Царевна-идиотка, которая сделала что-то не так, но разобраться в этом «не так» совершенно не способна.
Изу зарылся носом ей в живот, опасливо поглядывая на хмурого Линка, разглядывающего морской пейзаж, раскрывающийся с галереи, и потянул в сторону спален. Алана прислушалась к океану, который бормотал что-то о чайках и белых облаках, и, напряжённо вздохнув, погладила мальчика по голове, стряхивая с волос всё ещё появляющиеся крупные снежинки. Не одной ей было сейчас тяжело — пусть, конечно, и по другой причине, но даже ребёнку сейчас требовалось поддержки больше, чем самой девушке.
— Пойдём спать, малёк, — ласково прошептала она ему на ухо, пытаясь не обращать внимания на вперившегося взглядом в них Говарда, но… было что-то странное в этом взгляде. Что-то отдалённо похожее на то, как тритон смотрел на свою сестру, когда Алана впервые увидела его.
Изу мелко закивал, облизывая губы, тут же покрывающиеся инеем, и девушка всерьёз испугалась за то, что мальчик может заработать себе обморожение. Она коротко сообщила понятливо улыбнувшемуся Неа, что хочет уложить мальчика спать, и направилась в спальню к Тики.

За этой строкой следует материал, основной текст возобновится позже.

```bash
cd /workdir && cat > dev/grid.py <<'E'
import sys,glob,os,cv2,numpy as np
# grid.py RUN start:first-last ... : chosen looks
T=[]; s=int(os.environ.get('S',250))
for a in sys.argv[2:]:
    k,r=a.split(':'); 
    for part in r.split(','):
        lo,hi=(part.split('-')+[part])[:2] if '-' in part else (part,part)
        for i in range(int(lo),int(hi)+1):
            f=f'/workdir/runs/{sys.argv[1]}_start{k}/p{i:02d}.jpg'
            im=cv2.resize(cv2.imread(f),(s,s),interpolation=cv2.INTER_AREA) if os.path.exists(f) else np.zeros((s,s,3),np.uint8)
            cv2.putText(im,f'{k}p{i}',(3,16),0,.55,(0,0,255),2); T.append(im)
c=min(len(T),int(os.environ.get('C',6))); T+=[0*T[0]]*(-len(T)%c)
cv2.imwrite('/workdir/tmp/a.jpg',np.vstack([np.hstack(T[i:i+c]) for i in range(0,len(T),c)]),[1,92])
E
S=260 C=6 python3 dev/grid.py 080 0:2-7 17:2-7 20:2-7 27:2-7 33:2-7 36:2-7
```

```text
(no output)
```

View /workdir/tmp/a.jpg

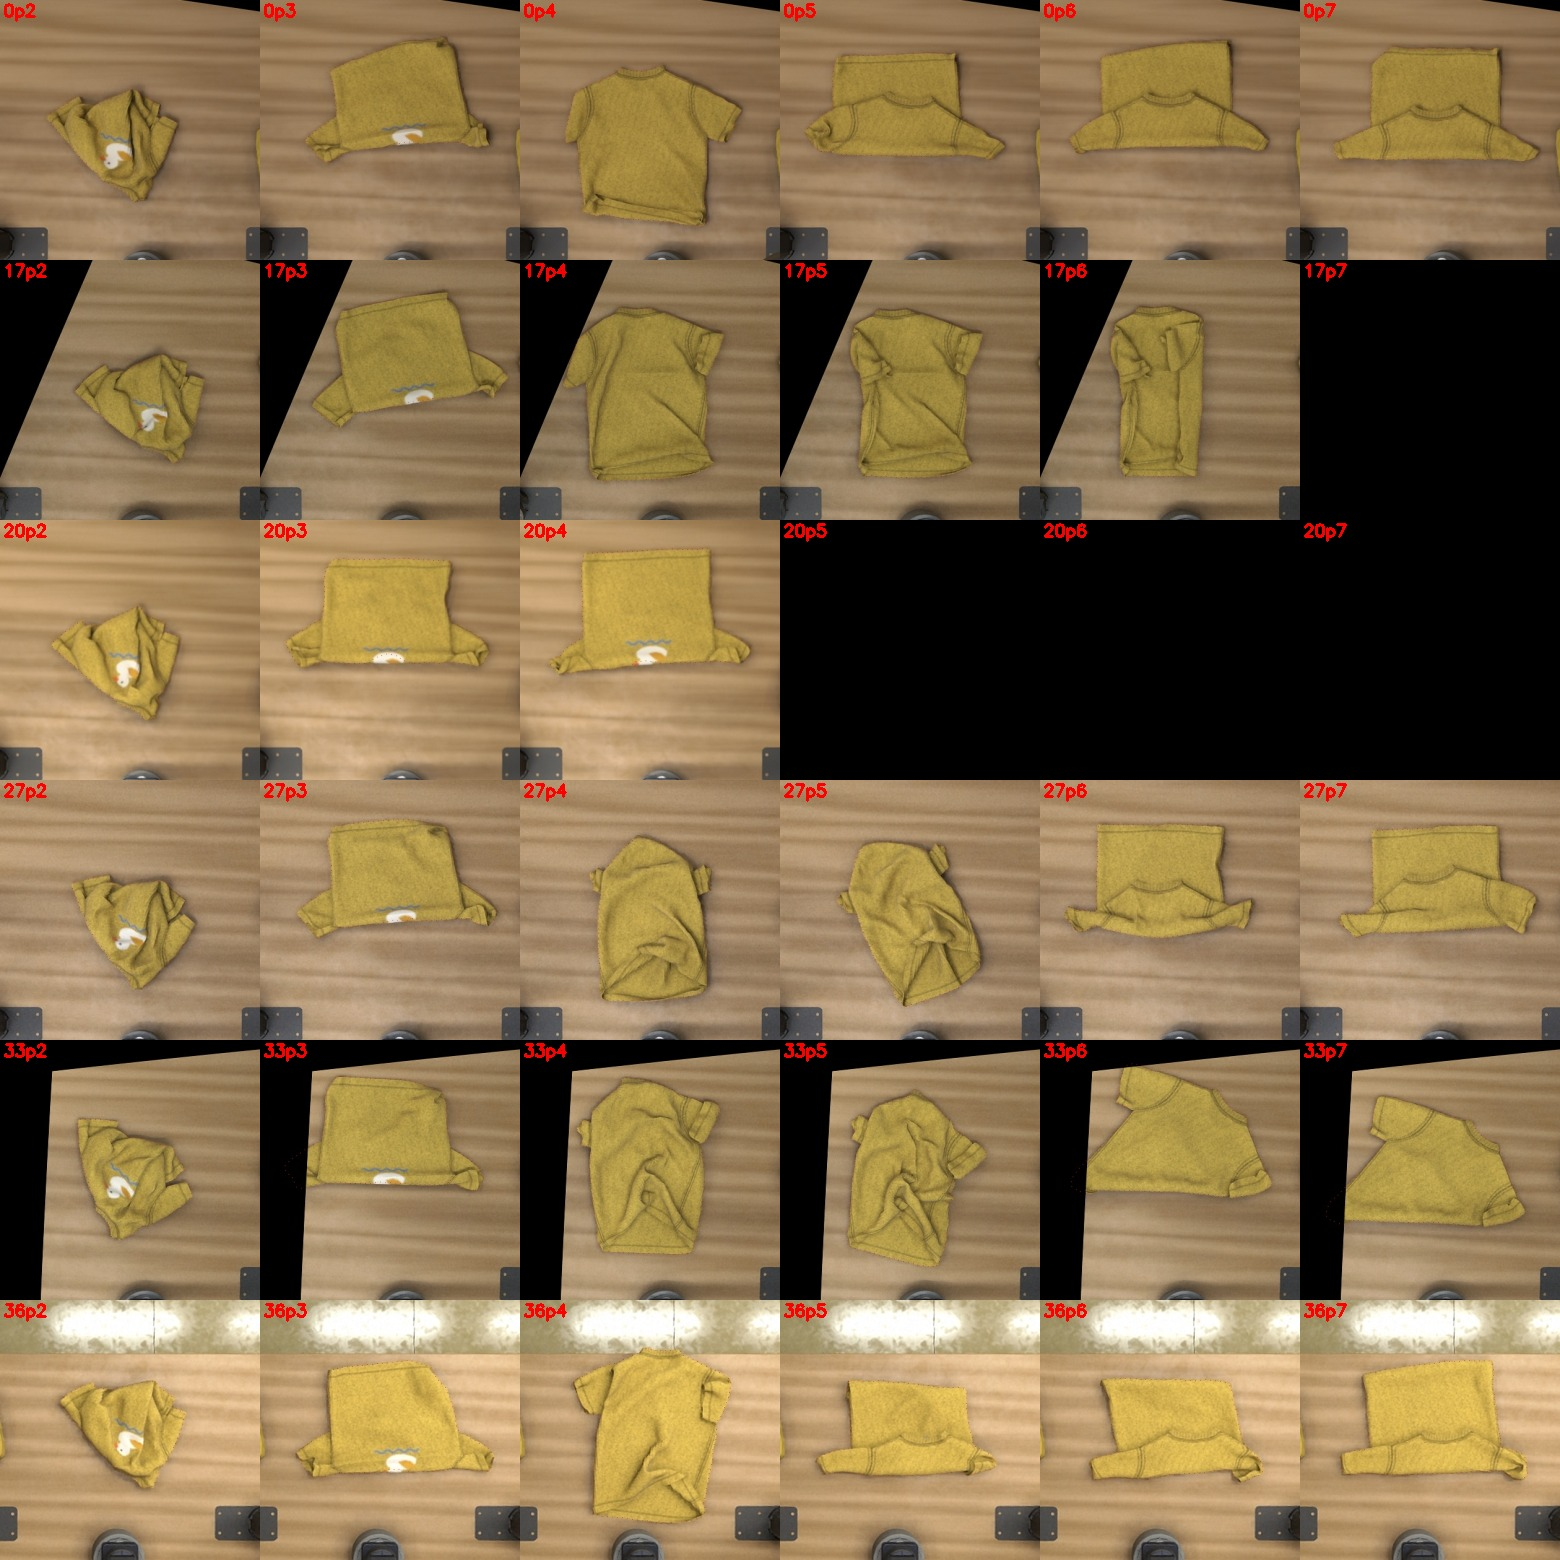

Конечно же, его там не оказалось. Как и во всех остальных закутках этого огромного дворца — мужчина словно растворился, испарился, исчез, и это удручало Алану настолько, что хотелось расплакаться от бессилия и непонимания.
Девушка прикусила губу, не позволяя себе раскиснуть, и устроилась рядом с Изу на кровати, гладя его по волосам и нашептывая на ухо по-русалочьи песенку про ската, который хотел накрыть собой целое море. Песенка должна была заставить ребенка смеяться или хотя бы улыбаться, и Алана этого добилась, конечно. Вот только самой ей было совсем не смешно. Губы двигались как будто сами, по памяти, и песенка лилась только за счет того, что когда-то накрепко засела в голове.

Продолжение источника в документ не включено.